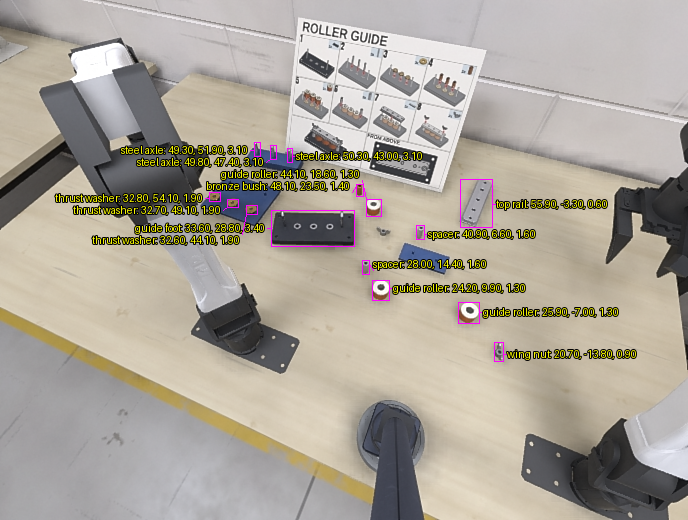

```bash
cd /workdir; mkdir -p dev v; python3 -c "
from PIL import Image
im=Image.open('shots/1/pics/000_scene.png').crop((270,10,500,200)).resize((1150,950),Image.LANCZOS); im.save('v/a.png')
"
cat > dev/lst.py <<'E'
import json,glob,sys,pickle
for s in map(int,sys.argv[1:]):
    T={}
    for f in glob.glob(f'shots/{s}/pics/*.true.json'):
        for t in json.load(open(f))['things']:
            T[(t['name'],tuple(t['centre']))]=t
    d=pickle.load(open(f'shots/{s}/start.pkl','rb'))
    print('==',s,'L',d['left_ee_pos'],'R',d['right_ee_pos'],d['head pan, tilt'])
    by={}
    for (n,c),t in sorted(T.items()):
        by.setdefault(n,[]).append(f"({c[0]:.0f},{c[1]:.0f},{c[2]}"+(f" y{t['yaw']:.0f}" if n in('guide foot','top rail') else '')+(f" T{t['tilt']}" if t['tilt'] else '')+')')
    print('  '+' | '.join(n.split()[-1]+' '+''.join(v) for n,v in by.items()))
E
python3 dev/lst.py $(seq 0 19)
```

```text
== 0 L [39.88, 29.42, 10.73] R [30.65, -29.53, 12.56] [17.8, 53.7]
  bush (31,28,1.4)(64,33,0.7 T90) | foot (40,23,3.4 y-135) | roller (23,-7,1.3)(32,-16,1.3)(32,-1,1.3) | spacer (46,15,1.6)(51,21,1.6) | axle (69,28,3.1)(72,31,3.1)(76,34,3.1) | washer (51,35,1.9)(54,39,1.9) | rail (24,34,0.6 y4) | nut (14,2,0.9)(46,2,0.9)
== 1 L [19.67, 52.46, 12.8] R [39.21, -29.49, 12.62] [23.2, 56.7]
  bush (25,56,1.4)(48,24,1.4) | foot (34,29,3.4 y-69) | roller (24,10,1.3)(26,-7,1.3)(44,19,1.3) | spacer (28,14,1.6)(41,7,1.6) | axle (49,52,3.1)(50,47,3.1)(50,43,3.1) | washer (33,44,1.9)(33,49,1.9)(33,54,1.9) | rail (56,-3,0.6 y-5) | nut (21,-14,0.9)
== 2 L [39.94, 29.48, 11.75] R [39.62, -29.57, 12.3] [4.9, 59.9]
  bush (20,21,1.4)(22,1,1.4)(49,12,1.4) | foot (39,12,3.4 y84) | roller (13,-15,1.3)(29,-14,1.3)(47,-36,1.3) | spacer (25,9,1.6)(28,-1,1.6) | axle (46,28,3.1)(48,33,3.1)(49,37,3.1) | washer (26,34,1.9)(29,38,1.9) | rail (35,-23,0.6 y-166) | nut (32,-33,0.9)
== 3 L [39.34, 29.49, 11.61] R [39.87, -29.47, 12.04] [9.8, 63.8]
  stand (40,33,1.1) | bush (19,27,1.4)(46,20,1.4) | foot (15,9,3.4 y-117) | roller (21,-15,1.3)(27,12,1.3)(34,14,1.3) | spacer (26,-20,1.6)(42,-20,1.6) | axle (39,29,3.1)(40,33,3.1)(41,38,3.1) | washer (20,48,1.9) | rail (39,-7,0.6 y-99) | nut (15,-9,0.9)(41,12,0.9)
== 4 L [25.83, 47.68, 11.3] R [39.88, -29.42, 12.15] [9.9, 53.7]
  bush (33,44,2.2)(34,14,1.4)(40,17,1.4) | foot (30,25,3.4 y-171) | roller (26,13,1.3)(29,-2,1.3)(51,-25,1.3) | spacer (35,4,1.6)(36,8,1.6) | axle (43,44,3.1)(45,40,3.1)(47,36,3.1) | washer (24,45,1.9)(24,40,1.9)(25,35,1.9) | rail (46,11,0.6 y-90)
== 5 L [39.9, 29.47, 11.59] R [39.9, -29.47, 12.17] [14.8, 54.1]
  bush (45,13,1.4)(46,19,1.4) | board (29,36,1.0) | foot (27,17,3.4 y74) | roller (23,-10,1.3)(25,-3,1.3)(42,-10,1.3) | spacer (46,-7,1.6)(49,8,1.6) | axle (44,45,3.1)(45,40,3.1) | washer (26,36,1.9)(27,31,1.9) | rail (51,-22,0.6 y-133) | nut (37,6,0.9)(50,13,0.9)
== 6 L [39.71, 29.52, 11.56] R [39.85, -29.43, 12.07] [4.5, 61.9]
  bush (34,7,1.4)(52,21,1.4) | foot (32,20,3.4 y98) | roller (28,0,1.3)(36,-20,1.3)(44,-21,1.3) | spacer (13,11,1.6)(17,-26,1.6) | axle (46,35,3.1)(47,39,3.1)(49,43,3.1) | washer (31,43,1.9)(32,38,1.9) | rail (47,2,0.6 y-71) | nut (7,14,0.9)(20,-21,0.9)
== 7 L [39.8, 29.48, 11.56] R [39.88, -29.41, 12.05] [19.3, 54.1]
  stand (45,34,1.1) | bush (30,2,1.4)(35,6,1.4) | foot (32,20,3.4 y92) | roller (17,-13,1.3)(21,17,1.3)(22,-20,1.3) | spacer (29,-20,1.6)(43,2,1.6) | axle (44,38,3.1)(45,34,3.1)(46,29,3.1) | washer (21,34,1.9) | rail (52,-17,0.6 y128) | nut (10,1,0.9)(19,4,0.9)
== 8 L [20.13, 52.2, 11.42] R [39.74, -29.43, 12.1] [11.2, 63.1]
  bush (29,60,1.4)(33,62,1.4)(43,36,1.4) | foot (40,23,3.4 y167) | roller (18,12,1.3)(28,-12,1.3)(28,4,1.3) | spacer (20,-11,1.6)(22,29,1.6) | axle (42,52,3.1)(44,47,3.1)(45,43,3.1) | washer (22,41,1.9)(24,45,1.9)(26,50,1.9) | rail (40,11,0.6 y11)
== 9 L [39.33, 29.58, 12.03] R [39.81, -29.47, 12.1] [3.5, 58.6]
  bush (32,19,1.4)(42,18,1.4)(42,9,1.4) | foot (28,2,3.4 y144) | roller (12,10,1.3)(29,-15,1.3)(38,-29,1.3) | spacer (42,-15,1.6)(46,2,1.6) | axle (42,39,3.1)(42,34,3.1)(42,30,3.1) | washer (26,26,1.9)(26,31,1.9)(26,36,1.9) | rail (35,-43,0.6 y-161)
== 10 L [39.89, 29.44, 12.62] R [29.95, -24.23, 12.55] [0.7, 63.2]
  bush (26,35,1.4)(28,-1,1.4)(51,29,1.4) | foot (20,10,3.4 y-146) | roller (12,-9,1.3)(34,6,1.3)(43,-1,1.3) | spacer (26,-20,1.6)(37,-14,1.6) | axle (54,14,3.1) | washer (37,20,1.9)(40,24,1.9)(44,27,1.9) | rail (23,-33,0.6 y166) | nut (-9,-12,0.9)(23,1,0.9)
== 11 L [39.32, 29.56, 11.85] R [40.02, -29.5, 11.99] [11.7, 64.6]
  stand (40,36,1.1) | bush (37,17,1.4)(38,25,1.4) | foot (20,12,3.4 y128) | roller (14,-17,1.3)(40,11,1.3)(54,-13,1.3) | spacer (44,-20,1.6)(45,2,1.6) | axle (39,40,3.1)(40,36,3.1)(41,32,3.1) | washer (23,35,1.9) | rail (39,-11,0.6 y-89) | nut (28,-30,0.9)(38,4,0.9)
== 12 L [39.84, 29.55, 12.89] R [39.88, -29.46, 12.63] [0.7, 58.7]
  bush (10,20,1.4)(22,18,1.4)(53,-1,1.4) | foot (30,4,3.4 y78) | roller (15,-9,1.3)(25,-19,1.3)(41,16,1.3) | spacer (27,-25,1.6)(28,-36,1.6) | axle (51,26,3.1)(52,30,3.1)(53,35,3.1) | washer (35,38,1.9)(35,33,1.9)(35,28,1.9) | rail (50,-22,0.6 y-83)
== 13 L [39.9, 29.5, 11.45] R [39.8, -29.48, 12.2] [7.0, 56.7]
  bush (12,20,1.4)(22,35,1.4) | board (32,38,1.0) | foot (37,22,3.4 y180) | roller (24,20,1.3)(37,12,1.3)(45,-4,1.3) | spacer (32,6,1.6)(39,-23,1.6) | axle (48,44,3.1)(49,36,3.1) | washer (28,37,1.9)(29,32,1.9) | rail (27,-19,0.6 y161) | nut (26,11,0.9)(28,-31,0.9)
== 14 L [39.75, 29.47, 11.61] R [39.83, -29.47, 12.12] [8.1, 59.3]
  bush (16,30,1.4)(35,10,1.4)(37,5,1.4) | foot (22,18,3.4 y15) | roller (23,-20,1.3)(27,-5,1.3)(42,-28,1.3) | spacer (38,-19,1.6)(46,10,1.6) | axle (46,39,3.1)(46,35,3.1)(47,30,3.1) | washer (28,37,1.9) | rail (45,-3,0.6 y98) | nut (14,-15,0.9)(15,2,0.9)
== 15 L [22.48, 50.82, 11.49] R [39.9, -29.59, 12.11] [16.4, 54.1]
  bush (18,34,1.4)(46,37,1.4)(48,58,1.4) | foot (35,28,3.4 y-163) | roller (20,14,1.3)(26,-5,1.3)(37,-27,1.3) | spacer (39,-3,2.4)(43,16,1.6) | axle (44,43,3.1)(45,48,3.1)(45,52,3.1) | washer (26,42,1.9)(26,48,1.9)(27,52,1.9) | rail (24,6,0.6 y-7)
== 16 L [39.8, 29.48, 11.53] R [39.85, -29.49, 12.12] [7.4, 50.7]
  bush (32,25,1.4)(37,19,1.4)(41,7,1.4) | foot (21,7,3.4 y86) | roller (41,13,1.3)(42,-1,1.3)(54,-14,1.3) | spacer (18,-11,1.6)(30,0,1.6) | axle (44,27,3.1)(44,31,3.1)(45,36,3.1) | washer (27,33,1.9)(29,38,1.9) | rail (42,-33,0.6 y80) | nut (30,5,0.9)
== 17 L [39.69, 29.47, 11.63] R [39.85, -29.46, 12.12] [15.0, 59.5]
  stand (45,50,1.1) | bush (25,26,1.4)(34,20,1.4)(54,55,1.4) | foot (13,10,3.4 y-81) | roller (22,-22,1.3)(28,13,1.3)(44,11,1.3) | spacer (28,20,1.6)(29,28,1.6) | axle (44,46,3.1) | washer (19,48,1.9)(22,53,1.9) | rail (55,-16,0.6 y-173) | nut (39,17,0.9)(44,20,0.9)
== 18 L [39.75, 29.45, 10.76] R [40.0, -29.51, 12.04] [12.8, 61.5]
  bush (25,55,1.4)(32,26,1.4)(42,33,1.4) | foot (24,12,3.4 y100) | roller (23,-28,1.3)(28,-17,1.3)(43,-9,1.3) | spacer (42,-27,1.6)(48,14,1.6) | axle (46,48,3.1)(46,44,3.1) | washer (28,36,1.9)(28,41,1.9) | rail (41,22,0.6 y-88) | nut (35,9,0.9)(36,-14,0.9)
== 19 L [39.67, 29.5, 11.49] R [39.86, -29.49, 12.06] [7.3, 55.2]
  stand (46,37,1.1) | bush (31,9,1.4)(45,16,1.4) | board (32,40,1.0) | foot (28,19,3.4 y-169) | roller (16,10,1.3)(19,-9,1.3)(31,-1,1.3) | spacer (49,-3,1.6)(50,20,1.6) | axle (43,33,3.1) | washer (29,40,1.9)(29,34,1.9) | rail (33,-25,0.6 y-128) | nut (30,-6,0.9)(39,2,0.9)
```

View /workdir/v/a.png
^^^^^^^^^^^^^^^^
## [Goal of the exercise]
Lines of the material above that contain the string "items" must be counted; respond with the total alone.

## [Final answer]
2